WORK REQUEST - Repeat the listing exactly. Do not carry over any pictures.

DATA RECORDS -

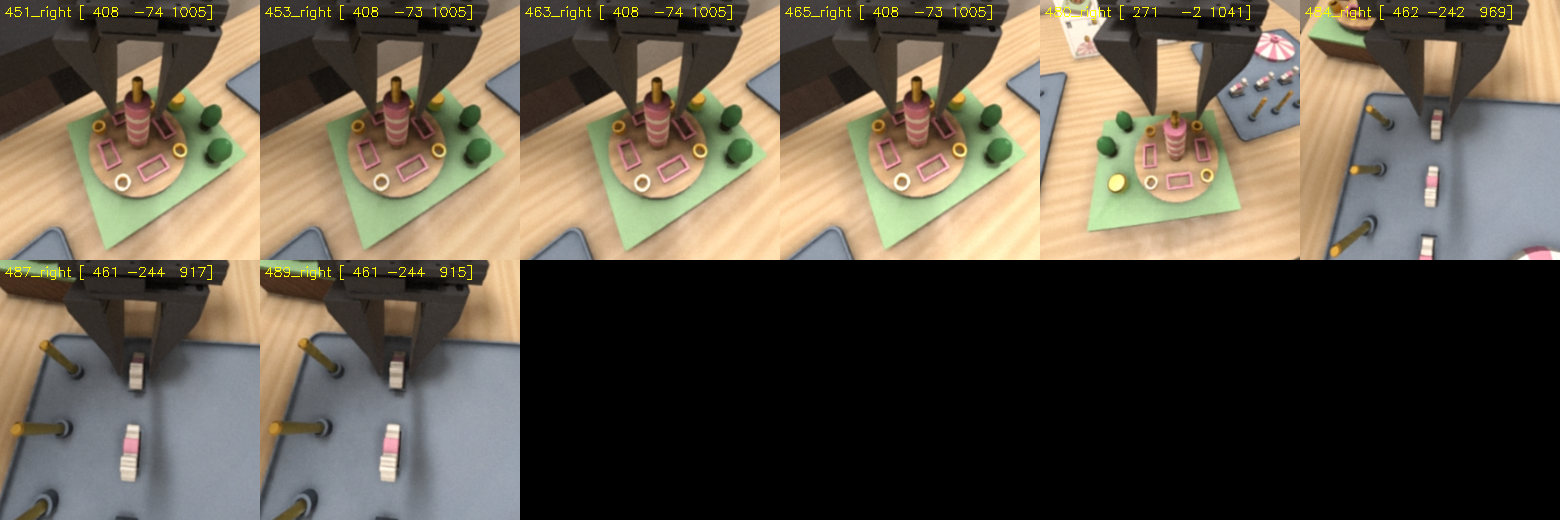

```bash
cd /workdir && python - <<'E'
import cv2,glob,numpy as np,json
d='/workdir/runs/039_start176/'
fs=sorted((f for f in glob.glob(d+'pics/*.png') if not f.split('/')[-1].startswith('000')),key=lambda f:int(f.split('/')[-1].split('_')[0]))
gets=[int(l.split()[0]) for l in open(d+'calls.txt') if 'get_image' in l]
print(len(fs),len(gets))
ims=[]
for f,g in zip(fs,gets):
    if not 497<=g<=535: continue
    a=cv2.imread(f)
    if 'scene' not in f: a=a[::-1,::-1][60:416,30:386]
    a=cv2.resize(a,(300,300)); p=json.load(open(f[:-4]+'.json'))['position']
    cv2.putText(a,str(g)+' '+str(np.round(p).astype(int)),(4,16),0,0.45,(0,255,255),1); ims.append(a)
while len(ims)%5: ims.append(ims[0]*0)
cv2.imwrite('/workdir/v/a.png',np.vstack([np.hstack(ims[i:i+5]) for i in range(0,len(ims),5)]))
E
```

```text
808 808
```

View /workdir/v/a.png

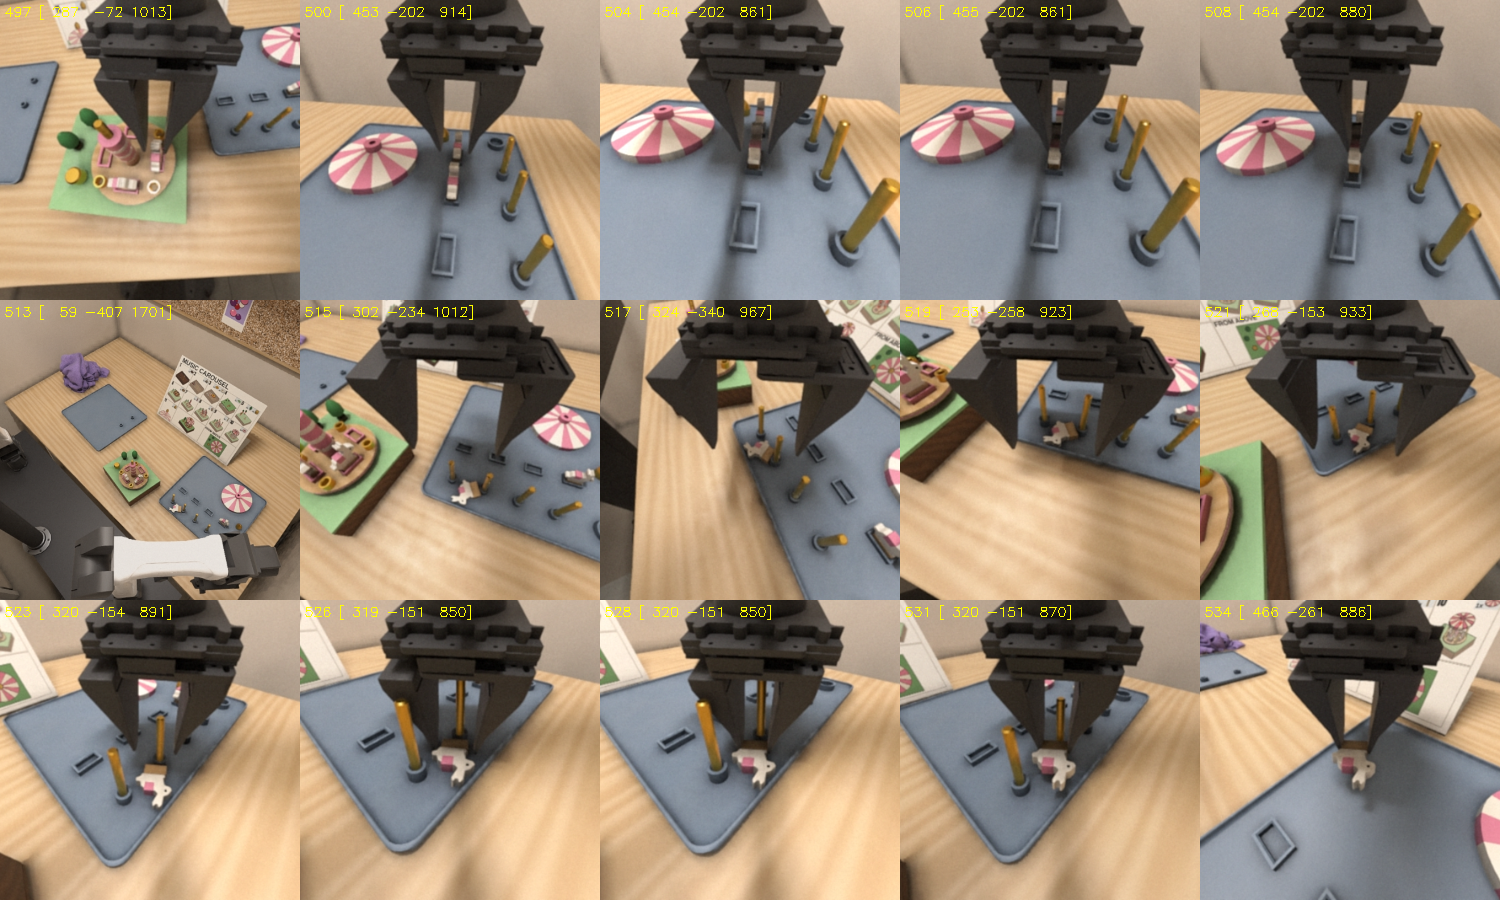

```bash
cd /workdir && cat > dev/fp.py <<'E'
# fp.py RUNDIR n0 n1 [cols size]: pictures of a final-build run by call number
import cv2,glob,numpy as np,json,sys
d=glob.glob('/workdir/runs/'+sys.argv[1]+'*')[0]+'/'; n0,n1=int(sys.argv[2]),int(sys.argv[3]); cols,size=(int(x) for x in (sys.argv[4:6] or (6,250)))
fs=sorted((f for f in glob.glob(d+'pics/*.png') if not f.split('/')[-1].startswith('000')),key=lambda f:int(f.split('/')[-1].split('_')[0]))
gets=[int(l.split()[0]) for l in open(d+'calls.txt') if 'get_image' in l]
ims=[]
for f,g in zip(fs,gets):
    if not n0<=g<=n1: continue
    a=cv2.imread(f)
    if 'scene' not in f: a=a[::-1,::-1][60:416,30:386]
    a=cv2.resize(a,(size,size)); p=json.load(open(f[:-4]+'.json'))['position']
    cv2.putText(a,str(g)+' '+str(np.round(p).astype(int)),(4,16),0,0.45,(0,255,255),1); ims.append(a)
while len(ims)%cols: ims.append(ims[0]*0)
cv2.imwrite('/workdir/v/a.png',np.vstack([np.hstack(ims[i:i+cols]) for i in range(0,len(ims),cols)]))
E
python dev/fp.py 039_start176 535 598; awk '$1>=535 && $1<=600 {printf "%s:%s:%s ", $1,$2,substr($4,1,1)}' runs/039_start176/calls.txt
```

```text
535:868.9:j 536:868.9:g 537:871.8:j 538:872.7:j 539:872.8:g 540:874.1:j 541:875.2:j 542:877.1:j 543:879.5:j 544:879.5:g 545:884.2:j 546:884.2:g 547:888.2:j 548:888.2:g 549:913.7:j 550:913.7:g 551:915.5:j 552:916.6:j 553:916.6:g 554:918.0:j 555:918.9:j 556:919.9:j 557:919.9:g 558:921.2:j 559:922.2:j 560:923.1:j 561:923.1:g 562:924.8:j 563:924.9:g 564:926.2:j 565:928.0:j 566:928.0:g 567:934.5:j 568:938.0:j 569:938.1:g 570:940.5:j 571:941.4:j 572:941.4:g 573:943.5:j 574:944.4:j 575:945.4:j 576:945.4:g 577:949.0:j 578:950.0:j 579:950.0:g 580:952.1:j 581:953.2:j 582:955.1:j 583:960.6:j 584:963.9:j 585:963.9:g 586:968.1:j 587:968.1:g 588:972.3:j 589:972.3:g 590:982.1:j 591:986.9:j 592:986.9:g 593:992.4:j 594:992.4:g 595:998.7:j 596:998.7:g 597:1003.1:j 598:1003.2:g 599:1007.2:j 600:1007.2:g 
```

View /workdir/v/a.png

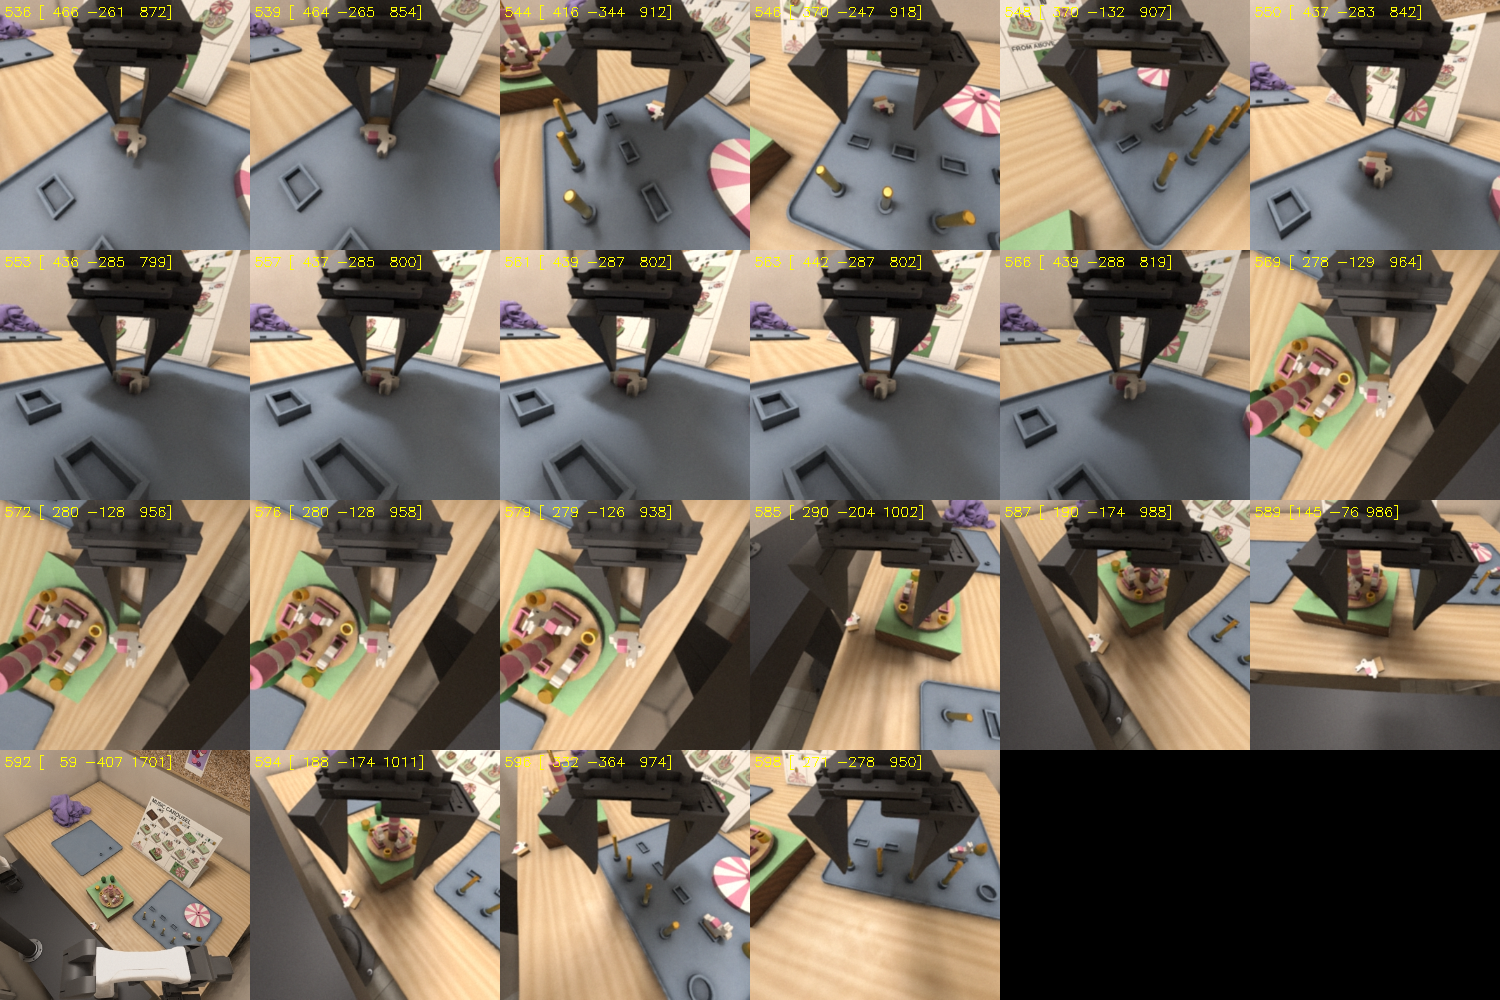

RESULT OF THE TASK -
```bash
cd /workdir && python - <<'E'
import cv2,glob,numpy as np,json
d='/workdir/runs/039_start176/'
fs=sorted((f for f in glob.glob(d+'pics/*.png') if not f.split('/')[-1].startswith('000')),key=lambda f:int(f.split('/')[-1].split('_')[0]))
gets=[int(l.split()[0]) for l in open(d+'calls.txt') if 'get_image' in l]
print(len(fs),len(gets))
ims=[]
for f,g in zip(fs,gets):
    if not 497<=g<=535: continue
    a=cv2.imread(f)
    if 'scene' not in f: a=a[::-1,::-1][60:416,30:386]
    a=cv2.resize(a,(300,300)); p=json.load(open(f[:-4]+'.json'))['position']
    cv2.putText(a,str(g)+' '+str(np.round(p).astype(int)),(4,16),0,0.45,(0,255,255),1); ims.append(a)
while len(ims)%5: ims.append(ims[0]*0)
cv2.imwrite('/workdir/v/a.png',np.vstack([np.hstack(ims[i:i+5]) for i in range(0,len(ims),5)]))
E
```

```text
808 808
```

View /workdir/v/a.png


```bash
cd /workdir && cat > dev/fp.py <<'E'
# fp.py RUNDIR n0 n1 [cols size]: pictures of a final-build run by call number
import cv2,glob,numpy as np,json,sys
d=glob.glob('/workdir/runs/'+sys.argv[1]+'*')[0]+'/'; n0,n1=int(sys.argv[2]),int(sys.argv[3]); cols,size=(int(x) for x in (sys.argv[4:6] or (6,250)))
fs=sorted((f for f in glob.glob(d+'pics/*.png') if not f.split('/')[-1].startswith('000')),key=lambda f:int(f.split('/')[-1].split('_')[0]))
gets=[int(l.split()[0]) for l in open(d+'calls.txt') if 'get_image' in l]
ims=[]
for f,g in zip(fs,gets):
    if not n0<=g<=n1: continue
    a=cv2.imread(f)
    if 'scene' not in f: a=a[::-1,::-1][60:416,30:386]
    a=cv2.resize(a,(size,size)); p=json.load(open(f[:-4]+'.json'))['position']
    cv2.putText(a,str(g)+' '+str(np.round(p).astype(int)),(4,16),0,0.45,(0,255,255),1); ims.append(a)
while len(ims)%cols: ims.append(ims[0]*0)
cv2.imwrite('/workdir/v/a.png',np.vstack([np.hstack(ims[i:i+cols]) for i in range(0,len(ims),cols)]))
E
python dev/fp.py 039_start176 535 598; awk '$1>=535 && $1<=600 {printf "%s:%s:%s ", $1,$2,substr($4,1,1)}' runs/039_start176/calls.txt
```

```text
535:868.9:j 536:868.9:g 537:871.8:j 538:872.7:j 539:872.8:g 540:874.1:j 541:875.2:j 542:877.1:j 543:879.5:j 544:879.5:g 545:884.2:j 546:884.2:g 547:888.2:j 548:888.2:g 549:913.7:j 550:913.7:g 551:915.5:j 552:916.6:j 553:916.6:g 554:918.0:j 555:918.9:j 556:919.9:j 557:919.9:g 558:921.2:j 559:922.2:j 560:923.1:j 561:923.1:g 562:924.8:j 563:924.9:g 564:926.2:j 565:928.0:j 566:928.0:g 567:934.5:j 568:938.0:j 569:938.1:g 570:940.5:j 571:941.4:j 572:941.4:g 573:943.5:j 574:944.4:j 575:945.4:j 576:945.4:g 577:949.0:j 578:950.0:j 579:950.0:g 580:952.1:j 581:953.2:j 582:955.1:j 583:960.6:j 584:963.9:j 585:963.9:g 586:968.1:j 587:968.1:g 588:972.3:j 589:972.3:g 590:982.1:j 591:986.9:j 592:986.9:g 593:992.4:j 594:992.4:g 595:998.7:j 596:998.7:g 597:1003.1:j 598:1003.2:g 599:1007.2:j 600:1007.2:g 
```

View /workdir/v/a.png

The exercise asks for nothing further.